Previous CALM studies in China focused on cancer survivors, examining the effects of CALM therapy on cognitive impairment and immunity markers38. However, the main advantages of CALM therapy are the benefit of psychological, and it improves the overall quality of life for patients with advanced, life-threatening illnesses confronting the finitude of life. All the CALM researches in other countries have examined CALM therapy from this perspective23,39,40,,40. In this study, with a small sample, we verified psychosocial benefits of CALM therapy for Chinese patients with metastatic breast cancer. The encouraging results in this pilot study lay groundwork for an adequately-powered phase III RCT of CALM therapy for Chinese patients with metastatic breast cancer.

Limitations

This first exploration of CALM therapy in Chinese patients with metastatic breast cancer provids encouraging support for a larger phase III RCT to be conducted in this population in China. However, there were several limitations to the study.
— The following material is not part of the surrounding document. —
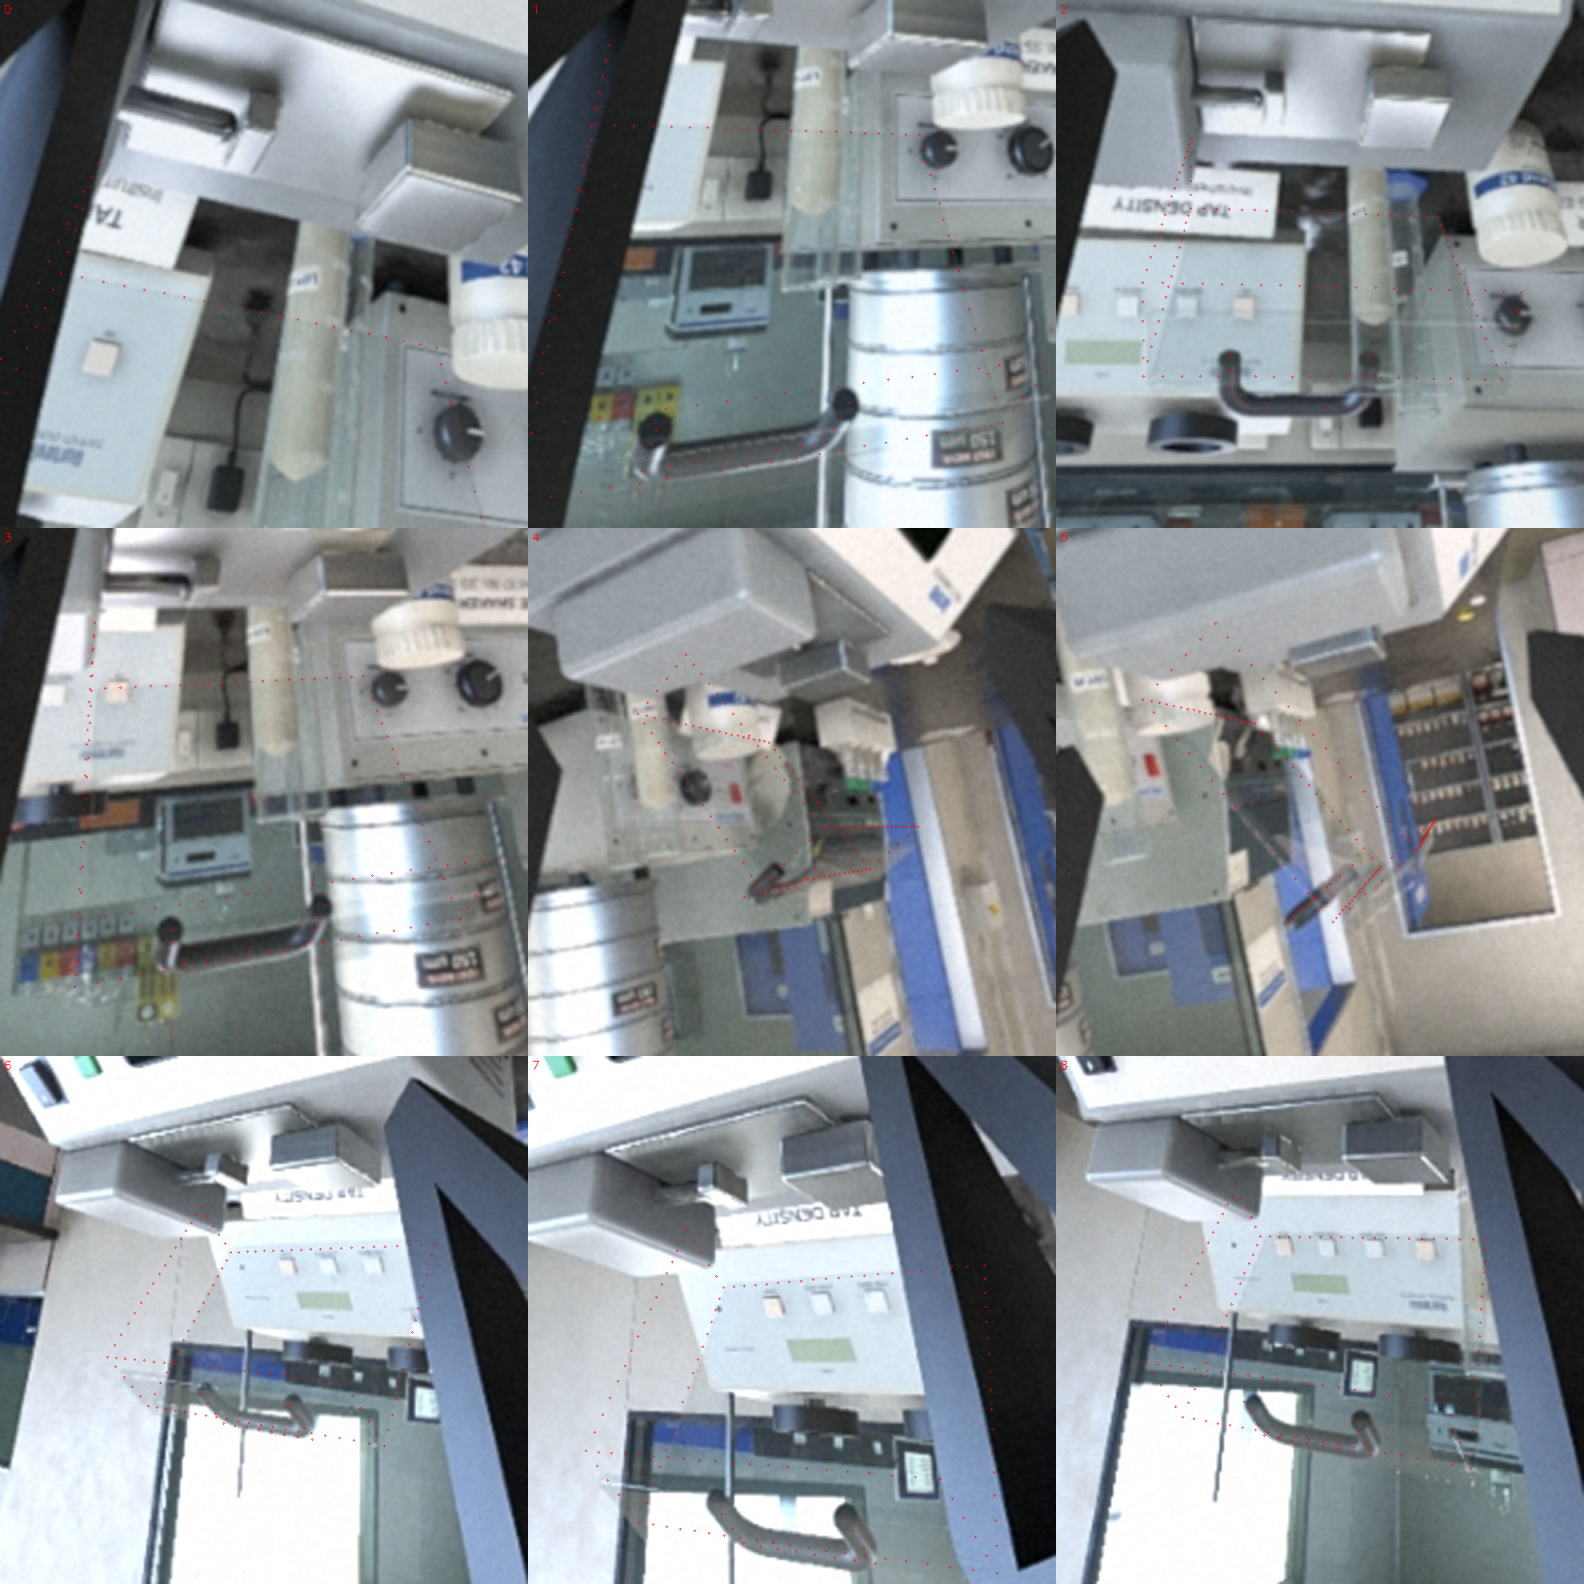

For instance, because the small sample is small, the results cannot indubitably verify the effects of CALM therapy on depression and death anxiety in patients with metastatic breast cancer. Because we recruited patients from only one tertiary center in Beijing who have generally high levels of education, generalizability is limited, and the results of the study may not reflect outcomes representative of the broader population in China. Although online delivery aided intervention accessibility and pace, there was a challenge with technology: the inability to provide face-to-face empathic support. However, these shortcomings hardly negate the value of our online approach in demonstrating feasibility of CALM therapy and providing support for utilising this approach in the future studies. Indeed, the limitations of this study help to inform such efforts. With only one dropout per arm, compliance was adequate, indicating the acceptability of both study procedures and the CALM therapy. Thus, these positive indicators favor launching a multi-centered phase III study with a large sample size to rigorously evaluate the effects of CALM therapy in the future.

Conclusions

This pilot randomized controlled trial provides preliminary evidence supporting the efficacy of CALM therapy for alleviating depression, distress, death anxiety, suicide ideation in Chinese patients with metastatic breast cancer. Furthermore, CALM therapy has the potential to enhance patients’ sense of life completion at the end of life. A low dropout rate and high intervention compliance indicate that CALM therapy is a welcome and feasible individual psychotherapy for this population in China. These promising findings warrant further rigorous examination in a phase III randomized controlled trial with a large Chinese metastatic breast cancer cohort. The findings also reveal that specially trained therapists can effectively administer online CALM to patients with metastatic breast cancer, which can help ensure intervention accessibility and continuity amidst healthcare disruptions and patients’ reluctance to visit the hospital.